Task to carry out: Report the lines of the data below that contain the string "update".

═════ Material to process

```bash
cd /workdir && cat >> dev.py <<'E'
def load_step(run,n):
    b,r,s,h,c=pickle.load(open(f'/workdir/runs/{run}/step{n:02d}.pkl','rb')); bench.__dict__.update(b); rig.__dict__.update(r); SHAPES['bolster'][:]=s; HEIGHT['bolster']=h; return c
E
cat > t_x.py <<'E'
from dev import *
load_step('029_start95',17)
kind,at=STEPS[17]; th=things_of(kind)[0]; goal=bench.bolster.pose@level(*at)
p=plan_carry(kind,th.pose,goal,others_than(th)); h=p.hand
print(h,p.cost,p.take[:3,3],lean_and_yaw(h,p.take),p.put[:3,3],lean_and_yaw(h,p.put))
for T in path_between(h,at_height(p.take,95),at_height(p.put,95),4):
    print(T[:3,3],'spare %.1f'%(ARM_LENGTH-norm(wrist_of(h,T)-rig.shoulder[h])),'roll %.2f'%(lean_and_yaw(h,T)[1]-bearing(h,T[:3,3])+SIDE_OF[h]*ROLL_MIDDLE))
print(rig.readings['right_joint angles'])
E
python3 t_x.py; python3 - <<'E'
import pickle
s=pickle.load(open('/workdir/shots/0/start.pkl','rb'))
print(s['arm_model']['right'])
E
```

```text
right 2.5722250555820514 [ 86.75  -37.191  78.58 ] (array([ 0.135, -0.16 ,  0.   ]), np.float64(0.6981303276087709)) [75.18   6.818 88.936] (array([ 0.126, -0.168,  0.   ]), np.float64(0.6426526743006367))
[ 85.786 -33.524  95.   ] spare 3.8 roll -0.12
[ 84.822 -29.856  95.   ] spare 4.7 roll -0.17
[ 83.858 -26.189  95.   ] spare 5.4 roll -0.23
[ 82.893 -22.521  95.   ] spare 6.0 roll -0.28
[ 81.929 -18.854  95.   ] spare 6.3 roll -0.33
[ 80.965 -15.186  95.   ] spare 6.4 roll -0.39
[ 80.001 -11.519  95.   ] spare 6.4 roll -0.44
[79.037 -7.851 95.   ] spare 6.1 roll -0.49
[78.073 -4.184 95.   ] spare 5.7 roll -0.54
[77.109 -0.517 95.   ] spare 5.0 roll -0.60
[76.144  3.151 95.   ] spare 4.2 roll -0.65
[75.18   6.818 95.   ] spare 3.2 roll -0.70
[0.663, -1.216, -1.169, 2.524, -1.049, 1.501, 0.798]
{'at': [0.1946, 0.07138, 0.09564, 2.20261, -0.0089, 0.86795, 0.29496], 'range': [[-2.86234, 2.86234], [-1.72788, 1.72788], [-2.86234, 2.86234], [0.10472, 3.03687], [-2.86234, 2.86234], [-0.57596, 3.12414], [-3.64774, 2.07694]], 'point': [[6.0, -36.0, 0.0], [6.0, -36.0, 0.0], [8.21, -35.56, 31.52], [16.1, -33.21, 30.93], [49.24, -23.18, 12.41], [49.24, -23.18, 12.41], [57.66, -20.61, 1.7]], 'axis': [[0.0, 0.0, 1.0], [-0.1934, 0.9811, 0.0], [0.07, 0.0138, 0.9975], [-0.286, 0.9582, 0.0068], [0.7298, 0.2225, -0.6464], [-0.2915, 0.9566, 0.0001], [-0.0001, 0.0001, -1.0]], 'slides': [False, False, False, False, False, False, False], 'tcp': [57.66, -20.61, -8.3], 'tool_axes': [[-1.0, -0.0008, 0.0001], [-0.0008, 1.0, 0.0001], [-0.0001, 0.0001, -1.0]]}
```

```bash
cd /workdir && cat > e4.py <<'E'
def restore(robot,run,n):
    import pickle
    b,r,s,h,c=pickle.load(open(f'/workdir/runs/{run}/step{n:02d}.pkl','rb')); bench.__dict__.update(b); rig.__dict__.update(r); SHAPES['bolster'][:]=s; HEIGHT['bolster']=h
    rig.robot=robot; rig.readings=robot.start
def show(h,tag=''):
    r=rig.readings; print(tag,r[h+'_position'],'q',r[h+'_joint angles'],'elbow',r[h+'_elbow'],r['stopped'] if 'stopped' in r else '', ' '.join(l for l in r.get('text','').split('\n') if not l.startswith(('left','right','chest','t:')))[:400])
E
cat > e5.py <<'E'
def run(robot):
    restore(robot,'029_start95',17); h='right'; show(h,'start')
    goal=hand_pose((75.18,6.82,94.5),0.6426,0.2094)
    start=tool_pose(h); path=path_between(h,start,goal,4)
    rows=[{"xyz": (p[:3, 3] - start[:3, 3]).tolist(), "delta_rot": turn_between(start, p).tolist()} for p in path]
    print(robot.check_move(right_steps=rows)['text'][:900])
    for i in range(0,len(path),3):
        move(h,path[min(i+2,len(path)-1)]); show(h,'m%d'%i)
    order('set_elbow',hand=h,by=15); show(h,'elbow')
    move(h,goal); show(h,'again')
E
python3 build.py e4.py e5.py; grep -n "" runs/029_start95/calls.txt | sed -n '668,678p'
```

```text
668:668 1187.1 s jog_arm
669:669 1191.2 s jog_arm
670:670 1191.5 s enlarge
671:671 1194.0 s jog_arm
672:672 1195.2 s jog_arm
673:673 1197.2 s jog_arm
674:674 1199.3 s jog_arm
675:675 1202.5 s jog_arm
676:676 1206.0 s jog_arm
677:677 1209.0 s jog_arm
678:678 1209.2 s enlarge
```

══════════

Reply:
    b,r,s,h,c=pickle.load(open(f'/workdir/runs/{run}/step{n:02d}.pkl','rb')); bench.__dict__.update(b); rig.__dict__.update(r); SHAPES['bolster'][:]=s; HEIGHT['bolster']=h; return c
    b,r,s,h,c=pickle.load(open(f'/workdir/runs/{run}/step{n:02d}.pkl','rb')); bench.__dict__.update(b); rig.__dict__.update(r); SHAPES['bolster'][:]=s; HEIGHT['bolster']=h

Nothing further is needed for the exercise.